EID Parry (India) Ltd

Q3 FY23 Earnings Call Analysis

Food Products

Full Stock Analysis
fundraise: Nocapex: Norevenue: Category 3margin: Category 3orderbook: No information
💰

fundraise

Any current/future new fundraising through debt or equity?

- No major new CapEx plans are envisaged for the base business beyond replacement and maintenance CapEx. - Working capital borrowing will depend on inventory requirements and raw material prices; additional loans may be taken if it helps secure better spreads. - The company has time till 2025 to pay off certain debts (200 Crores) and will evaluate judiciously based on business profitability and cash deployment. - Refinery long-term debt stands at 200 Crores with short-term debt reduced significantly; repayment schedules will be managed based on profitability. - No explicit mention of any new fundraising through debt or equity in the near term. - Strategic partnerships to augment refinery business are being explored but timelines and details are not finalized yet.
🏗️

capex

Any current/future capex/capital investment/strategic investment?

- Except for replacement/maintenance CapEx, the company does not foresee any major CapEx plans for the base sugar business beyond ongoing expansions. (Page 22) - The current expansion underway will continue, but no other major CapEx plans are expected in the near future, only routine maintenance CapEx year-on-year. (Page 22) - For the FMCG/branded sugar business, advertising expenses and investments for brand building and expanding the value-added product portfolio are ongoing and expected to increase as more products are launched. Current ad spends are around 3% of sales value, amounting to approximately ₹15-16 Crores, and will rise to support growth. (Pages 9, 12) - No immediate expansion plans to enter new geographic regions like North India (e.g., UP). (Page 9) - Strategic partnerships for the refinery business are being evaluated but no timeline has been committed. (Page 7)
📊

revenue

Future growth expectations in sales/revenue/volumes?

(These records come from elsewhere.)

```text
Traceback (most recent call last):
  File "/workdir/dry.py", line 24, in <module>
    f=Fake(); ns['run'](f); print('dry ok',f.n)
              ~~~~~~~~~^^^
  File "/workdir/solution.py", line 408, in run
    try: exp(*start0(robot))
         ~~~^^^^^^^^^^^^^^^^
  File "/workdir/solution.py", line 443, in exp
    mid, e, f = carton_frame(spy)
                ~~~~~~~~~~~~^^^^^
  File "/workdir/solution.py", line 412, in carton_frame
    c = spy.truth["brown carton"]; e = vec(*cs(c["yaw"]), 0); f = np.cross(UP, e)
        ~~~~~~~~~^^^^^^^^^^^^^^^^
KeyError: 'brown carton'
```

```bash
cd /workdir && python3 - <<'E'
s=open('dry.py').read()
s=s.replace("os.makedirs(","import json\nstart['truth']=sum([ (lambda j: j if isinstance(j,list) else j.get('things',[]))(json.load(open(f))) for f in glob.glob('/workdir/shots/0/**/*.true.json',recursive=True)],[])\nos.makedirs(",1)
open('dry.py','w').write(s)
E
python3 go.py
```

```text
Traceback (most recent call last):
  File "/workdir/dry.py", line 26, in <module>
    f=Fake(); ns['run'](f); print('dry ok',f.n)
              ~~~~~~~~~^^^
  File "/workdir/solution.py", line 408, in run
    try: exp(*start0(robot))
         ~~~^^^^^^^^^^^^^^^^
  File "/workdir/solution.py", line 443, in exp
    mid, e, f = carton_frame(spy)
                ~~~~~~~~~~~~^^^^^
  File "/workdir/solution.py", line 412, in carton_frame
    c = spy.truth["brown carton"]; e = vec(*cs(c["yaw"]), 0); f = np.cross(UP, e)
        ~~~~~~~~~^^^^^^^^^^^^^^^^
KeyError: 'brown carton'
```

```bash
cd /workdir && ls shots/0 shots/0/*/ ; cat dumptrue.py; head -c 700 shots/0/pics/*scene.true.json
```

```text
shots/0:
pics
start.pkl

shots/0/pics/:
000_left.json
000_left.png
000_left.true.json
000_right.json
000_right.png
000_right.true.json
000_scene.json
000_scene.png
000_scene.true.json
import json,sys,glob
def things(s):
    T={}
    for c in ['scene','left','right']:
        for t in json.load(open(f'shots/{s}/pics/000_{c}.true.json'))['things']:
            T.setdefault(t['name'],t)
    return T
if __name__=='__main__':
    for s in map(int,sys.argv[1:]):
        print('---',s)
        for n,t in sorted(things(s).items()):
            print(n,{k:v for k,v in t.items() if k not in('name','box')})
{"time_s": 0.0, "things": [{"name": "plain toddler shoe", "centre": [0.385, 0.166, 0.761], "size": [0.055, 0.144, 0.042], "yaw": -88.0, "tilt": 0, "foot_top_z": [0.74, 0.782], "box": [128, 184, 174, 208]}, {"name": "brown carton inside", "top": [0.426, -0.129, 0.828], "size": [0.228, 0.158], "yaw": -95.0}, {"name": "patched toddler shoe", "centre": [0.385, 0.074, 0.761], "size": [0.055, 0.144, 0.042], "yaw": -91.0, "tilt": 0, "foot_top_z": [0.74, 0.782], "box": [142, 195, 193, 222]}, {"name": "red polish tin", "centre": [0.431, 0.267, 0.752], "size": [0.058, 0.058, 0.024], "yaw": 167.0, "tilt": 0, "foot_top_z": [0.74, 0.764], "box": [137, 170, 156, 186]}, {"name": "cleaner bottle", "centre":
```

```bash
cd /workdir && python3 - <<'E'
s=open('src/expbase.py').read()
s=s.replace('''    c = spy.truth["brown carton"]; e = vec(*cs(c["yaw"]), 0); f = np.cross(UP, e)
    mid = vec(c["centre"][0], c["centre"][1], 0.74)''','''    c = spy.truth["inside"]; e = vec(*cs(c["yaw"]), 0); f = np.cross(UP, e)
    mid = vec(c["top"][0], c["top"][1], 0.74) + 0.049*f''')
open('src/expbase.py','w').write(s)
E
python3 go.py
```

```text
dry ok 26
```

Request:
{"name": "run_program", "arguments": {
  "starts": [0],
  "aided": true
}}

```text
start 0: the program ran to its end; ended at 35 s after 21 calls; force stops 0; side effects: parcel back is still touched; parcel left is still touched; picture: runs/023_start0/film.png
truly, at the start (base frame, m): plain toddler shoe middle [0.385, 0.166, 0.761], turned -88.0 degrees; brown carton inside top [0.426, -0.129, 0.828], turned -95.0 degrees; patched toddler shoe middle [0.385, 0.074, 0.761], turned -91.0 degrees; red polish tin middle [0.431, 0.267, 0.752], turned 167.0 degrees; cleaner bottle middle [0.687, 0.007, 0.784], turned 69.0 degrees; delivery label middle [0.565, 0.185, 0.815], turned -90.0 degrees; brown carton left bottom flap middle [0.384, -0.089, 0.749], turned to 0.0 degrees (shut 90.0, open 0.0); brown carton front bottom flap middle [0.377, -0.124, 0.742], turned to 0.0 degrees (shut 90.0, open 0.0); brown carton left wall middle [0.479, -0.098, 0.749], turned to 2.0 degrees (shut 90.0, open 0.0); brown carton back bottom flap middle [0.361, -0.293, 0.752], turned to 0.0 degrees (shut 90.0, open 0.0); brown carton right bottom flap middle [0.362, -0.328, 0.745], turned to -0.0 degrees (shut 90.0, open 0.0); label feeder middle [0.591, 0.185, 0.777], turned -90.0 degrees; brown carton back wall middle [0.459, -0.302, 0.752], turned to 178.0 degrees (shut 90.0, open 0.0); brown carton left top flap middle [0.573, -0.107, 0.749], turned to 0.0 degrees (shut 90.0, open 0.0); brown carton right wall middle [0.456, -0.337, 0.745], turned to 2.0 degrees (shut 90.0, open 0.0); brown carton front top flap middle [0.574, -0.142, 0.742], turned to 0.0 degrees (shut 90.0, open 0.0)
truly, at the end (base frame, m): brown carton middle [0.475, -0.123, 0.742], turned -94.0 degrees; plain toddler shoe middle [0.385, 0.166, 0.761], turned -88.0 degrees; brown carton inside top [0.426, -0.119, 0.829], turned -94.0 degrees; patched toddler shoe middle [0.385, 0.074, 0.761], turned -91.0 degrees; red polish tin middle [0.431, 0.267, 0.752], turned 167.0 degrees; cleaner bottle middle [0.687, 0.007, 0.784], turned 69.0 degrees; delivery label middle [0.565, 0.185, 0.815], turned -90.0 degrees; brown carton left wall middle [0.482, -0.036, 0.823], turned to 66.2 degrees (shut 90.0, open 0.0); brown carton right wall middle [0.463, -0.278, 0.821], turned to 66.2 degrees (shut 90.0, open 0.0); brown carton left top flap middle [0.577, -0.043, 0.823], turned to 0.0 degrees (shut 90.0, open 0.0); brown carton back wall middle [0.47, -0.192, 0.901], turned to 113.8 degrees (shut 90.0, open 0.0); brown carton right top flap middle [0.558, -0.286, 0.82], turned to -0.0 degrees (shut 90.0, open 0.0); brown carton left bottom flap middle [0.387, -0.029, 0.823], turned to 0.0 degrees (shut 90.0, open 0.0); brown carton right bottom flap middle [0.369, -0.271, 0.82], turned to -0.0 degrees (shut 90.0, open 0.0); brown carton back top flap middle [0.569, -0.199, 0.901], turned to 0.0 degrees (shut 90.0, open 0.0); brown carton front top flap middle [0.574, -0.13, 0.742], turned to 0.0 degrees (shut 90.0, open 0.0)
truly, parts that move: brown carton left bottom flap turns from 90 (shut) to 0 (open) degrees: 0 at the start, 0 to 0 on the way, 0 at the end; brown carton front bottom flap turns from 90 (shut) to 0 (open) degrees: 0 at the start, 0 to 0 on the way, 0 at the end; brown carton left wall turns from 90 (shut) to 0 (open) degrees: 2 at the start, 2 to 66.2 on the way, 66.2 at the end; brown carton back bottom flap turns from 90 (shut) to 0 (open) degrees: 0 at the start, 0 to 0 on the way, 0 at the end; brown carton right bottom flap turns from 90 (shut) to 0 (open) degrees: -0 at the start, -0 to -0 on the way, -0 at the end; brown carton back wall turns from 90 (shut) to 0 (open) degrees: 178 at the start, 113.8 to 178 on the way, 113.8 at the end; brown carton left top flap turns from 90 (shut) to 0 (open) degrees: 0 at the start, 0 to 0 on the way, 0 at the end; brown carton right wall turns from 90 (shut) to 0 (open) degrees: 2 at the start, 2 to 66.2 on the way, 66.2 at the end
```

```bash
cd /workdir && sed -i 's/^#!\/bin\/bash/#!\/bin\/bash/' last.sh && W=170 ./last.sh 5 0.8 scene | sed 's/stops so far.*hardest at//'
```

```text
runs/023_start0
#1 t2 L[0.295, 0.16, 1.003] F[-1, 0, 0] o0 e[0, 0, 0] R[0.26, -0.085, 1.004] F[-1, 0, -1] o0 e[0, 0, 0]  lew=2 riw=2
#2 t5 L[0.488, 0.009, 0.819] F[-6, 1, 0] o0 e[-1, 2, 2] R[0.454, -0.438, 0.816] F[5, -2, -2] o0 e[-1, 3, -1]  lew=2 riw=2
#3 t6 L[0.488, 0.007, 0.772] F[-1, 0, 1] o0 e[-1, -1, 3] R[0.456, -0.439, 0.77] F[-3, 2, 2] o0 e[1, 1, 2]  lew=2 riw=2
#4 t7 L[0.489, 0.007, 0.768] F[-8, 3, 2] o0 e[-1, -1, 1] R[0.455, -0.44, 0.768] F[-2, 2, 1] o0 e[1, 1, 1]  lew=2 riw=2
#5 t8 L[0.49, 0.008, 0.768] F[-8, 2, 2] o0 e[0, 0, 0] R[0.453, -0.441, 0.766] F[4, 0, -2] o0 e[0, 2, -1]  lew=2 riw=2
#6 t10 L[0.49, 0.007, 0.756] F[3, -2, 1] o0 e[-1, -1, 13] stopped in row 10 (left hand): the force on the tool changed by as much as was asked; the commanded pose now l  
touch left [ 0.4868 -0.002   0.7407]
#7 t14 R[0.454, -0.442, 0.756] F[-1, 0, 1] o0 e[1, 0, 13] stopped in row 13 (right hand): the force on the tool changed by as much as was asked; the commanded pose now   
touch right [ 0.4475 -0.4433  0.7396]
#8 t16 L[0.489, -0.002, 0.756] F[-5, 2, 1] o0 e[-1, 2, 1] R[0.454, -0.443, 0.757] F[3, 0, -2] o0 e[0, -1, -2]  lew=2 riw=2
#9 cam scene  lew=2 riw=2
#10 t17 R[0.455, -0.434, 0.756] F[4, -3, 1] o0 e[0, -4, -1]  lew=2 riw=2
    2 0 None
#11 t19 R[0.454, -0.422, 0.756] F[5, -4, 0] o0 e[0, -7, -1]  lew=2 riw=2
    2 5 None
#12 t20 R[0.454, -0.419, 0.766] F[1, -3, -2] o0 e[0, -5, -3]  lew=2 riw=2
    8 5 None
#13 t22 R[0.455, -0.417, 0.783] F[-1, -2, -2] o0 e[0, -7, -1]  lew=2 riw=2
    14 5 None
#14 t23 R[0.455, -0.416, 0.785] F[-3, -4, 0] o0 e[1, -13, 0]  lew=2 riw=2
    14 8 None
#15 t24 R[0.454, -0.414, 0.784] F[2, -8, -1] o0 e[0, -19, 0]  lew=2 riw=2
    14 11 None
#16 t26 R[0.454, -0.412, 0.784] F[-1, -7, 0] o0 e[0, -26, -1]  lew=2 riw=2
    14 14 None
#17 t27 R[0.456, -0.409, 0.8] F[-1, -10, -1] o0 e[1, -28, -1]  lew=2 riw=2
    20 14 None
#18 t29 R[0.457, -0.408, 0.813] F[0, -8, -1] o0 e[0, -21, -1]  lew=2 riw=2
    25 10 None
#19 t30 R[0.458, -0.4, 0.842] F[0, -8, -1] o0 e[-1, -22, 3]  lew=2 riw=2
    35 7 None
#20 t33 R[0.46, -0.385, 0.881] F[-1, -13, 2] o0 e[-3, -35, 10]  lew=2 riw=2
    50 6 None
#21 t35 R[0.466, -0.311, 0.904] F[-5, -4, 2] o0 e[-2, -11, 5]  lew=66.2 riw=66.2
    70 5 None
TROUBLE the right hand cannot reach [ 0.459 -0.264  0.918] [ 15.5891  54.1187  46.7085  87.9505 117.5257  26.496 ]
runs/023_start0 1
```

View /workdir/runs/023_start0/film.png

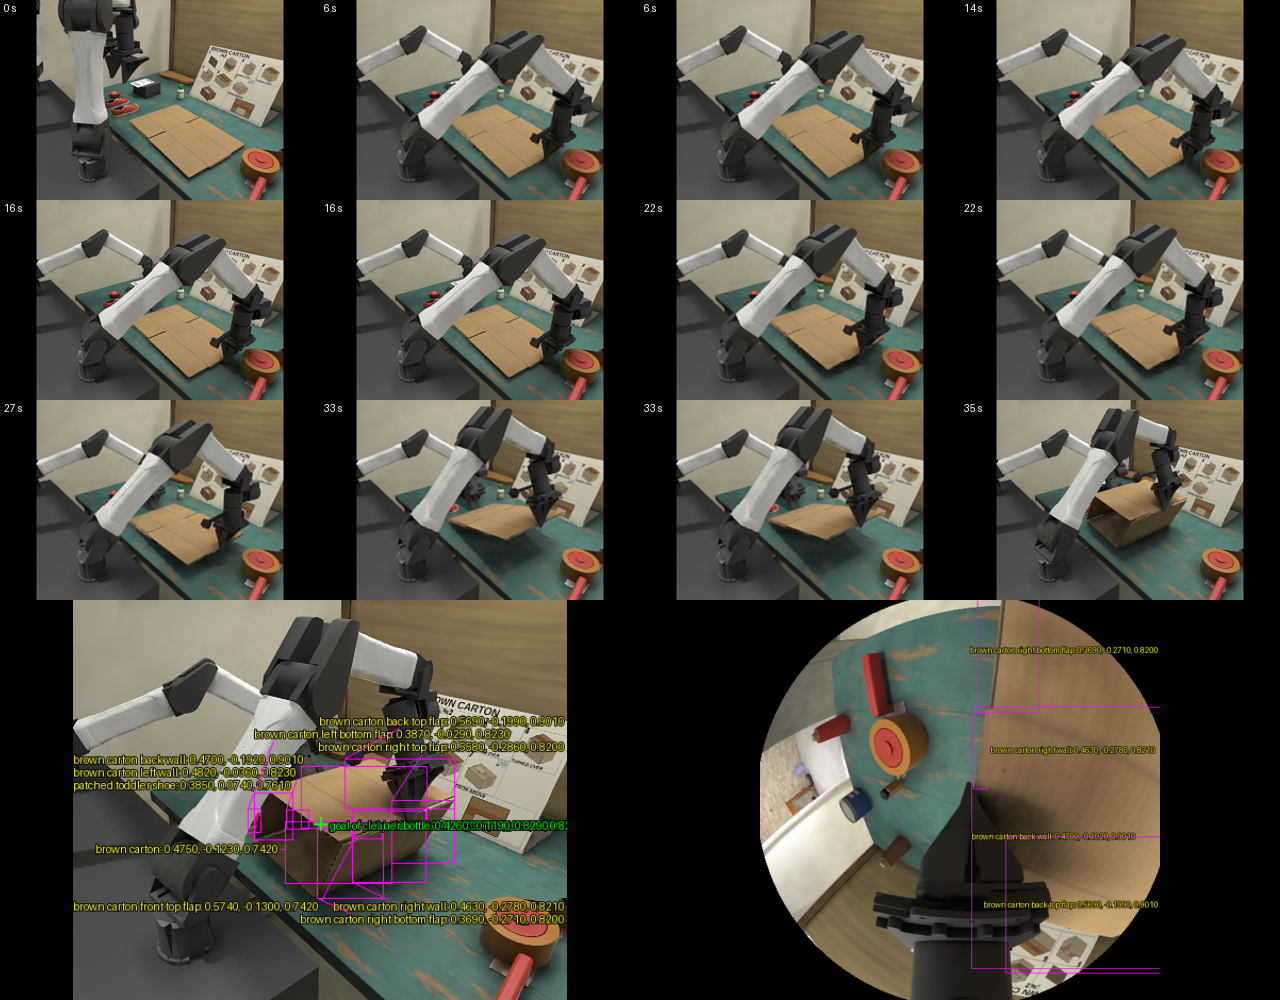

- Branded sugar segment shows significant growth potential; current sales have increased from 10,000 tons five years ago to ~140,000 tons now, expanding outlets from 6,000-7,000 to over 100,000, expected to grow 30% YoY. - Value-added sweeteners presently contribute ~5% of sales, aimed to reach 25%-30%; higher salience will enhance EBITDA. - FMCG branded business is a "slow burn" investment, expected to yield returns in 4-6 quarters, with gradual brand building via advertisements (~3% of sales spent). - Realizations for value-added sugars (brown sugar, jaggery, low GI) are higher (Rs.60-65/kg) than base sugar (~Rs.40-45/kg), improving margins. - Expansion plans are mostly maintenance CapEx, no major expansions except ongoing ones. - Ethanol and ENA capacity to reach ~21 crore liters by 2024-25, with potential to increase further based on crushing capacity. - Exports previously supported topline but are currently restricted, impacting short-term volumes.
📈

margin

Future growth expectations in earnings/operating earnings/profits/EPS?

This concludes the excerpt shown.